Megabuck contributions from courtroom players, however innocently invested, lead to serious mistrust of the courts: 84 percent of Americans believe judges should not hear cases from major campaign contributors, and 74 percent believe campaign contributions have some influence on a judge’s courtroom decisions, according to surveys conducted by Justice At Stake, a national nonpartisan group that monitors money in judicial elections.

Wallace Jefferson, the chief justice of the Texas Supreme Court, touched on the issue of appearances in last February’s State of the Texas Judiciary address, noting the “corrosive influence of money in judicial elections.” State Rep. Richard Pena Raymond, D-Laredo, says a concern about “lawyers and law firms out there essentially trying to game the court at the highest level” prompted him to propose a bill last session outlining a recusal standard for high-court judges whose political contributors had business before them.

Meanwhile, Texas claims the fifth-highest spot among all states in fundraising by Supreme Court candidates in the last decade, according to Justice at Stake.
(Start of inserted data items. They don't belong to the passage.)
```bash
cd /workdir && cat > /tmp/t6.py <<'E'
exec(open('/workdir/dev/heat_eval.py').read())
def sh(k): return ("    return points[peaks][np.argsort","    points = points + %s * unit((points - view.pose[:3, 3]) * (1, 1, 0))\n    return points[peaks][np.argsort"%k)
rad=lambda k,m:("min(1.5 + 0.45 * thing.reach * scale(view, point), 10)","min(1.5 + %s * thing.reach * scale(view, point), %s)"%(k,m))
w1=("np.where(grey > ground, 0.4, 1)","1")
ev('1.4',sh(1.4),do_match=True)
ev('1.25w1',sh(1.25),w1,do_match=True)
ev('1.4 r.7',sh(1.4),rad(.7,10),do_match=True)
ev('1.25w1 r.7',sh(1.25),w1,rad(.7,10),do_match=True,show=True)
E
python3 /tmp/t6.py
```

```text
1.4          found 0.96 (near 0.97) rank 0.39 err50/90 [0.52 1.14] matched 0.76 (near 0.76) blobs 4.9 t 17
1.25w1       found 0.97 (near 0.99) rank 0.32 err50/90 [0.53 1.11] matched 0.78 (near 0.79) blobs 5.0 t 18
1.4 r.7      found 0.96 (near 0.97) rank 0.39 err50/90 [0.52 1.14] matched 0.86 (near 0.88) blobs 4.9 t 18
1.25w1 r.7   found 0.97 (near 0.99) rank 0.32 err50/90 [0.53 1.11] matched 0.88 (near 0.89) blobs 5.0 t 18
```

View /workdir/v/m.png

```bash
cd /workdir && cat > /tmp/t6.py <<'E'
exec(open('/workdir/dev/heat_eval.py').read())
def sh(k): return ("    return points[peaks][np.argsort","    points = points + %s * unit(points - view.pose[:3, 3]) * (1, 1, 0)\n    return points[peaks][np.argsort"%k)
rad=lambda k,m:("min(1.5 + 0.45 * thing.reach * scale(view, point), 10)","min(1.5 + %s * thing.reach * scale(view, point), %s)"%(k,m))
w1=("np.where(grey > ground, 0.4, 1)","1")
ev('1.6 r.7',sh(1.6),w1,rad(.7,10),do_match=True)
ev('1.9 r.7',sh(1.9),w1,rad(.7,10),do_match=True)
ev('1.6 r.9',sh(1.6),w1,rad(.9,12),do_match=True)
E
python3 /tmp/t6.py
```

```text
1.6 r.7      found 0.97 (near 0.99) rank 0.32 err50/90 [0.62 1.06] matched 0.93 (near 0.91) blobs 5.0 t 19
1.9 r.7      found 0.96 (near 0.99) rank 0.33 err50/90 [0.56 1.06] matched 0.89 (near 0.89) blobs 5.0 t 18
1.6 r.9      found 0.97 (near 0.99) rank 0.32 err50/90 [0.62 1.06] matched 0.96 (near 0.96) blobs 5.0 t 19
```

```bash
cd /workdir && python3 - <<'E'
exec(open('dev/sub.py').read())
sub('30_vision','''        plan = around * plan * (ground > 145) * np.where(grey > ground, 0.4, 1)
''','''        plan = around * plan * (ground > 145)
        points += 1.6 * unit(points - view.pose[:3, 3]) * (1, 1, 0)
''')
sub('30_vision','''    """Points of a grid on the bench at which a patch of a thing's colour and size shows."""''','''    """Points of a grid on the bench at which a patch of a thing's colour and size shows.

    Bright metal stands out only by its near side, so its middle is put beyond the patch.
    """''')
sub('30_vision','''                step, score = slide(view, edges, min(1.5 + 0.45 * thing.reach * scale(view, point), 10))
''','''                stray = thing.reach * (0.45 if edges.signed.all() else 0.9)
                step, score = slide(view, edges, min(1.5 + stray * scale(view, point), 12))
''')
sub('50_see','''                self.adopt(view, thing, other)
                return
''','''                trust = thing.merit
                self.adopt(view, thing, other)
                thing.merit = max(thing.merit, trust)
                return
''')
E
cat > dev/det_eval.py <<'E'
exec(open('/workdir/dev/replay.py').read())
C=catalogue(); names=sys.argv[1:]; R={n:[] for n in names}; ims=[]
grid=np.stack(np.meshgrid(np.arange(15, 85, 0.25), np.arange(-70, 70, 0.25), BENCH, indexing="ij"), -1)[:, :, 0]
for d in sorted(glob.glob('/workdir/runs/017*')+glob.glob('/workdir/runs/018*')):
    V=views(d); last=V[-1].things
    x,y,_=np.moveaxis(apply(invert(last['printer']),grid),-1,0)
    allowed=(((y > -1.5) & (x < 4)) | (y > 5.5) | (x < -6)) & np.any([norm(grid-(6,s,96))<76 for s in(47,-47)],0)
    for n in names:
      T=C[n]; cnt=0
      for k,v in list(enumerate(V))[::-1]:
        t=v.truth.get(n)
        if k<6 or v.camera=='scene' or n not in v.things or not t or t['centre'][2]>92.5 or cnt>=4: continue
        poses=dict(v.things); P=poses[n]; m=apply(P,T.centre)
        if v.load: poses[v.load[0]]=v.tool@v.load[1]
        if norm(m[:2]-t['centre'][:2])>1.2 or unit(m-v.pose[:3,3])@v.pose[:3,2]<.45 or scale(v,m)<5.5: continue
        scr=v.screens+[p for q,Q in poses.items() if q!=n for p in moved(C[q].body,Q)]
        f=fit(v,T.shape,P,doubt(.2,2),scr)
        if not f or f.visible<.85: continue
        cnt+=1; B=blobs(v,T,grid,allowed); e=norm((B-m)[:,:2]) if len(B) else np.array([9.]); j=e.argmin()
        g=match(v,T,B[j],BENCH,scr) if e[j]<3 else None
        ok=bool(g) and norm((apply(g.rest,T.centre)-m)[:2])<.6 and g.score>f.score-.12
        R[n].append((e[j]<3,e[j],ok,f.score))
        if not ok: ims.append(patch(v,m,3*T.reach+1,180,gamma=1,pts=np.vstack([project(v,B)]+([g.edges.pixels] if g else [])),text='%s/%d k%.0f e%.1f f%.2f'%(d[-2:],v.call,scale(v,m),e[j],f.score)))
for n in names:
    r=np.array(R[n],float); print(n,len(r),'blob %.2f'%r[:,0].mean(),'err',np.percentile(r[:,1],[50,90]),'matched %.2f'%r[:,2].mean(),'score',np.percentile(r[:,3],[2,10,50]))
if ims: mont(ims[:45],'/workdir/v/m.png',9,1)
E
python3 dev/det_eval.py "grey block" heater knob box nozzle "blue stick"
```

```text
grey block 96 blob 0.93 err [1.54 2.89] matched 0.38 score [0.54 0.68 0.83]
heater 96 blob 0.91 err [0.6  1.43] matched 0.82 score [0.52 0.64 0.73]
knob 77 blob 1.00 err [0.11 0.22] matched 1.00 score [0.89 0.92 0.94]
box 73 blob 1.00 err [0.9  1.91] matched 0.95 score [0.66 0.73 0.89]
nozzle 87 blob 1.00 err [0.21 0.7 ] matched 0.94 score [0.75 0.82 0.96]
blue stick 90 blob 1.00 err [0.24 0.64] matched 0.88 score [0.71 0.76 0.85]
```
Most of that money comes from law firms and lobby shops whose clients appear regularly before the court, a Texas Tribune analysis of campaign contributions records found.

Firm contributions: 2000-09

Firm Amount
Vinson & Elkins
$270,000
Fulbright & Jaworski
$180,000
Haynes & Boone $158,000
Locke Lord Bissell & Liddell
$123,000
Andrews Kurth
$120,000
Bracewell & Guiliani
$109,000
Jackson Walker $105,000
Baker Botts $83,000
McGinnis Lochridge & Kilgore $81,000
Thompson & Knight $79,000
Grand Total $1.3 million

Source: Texas Ethics Commiss


The top donors were the Vinson & Elkins, Fulbright & Jaworksi, and Haynes & Boone law firms, followed closely by the HillCo PAC (the political action committee of the public affairs consulting and lobby firm HillCo Partners) and tort reform group Texans for Lawsuit Reform. Employees at the top 10 law firms donated an additional $335,678 to Supreme Court justices over the same period.

Since his sharp call for change last February, Jefferson says there’s been “no official progress” (two bills aimed at reform last session, including Raymond’s, languished in committee, while a third died on the Senate floor), though there’s been “a lot of dialogue taking place around the country and in Texas.”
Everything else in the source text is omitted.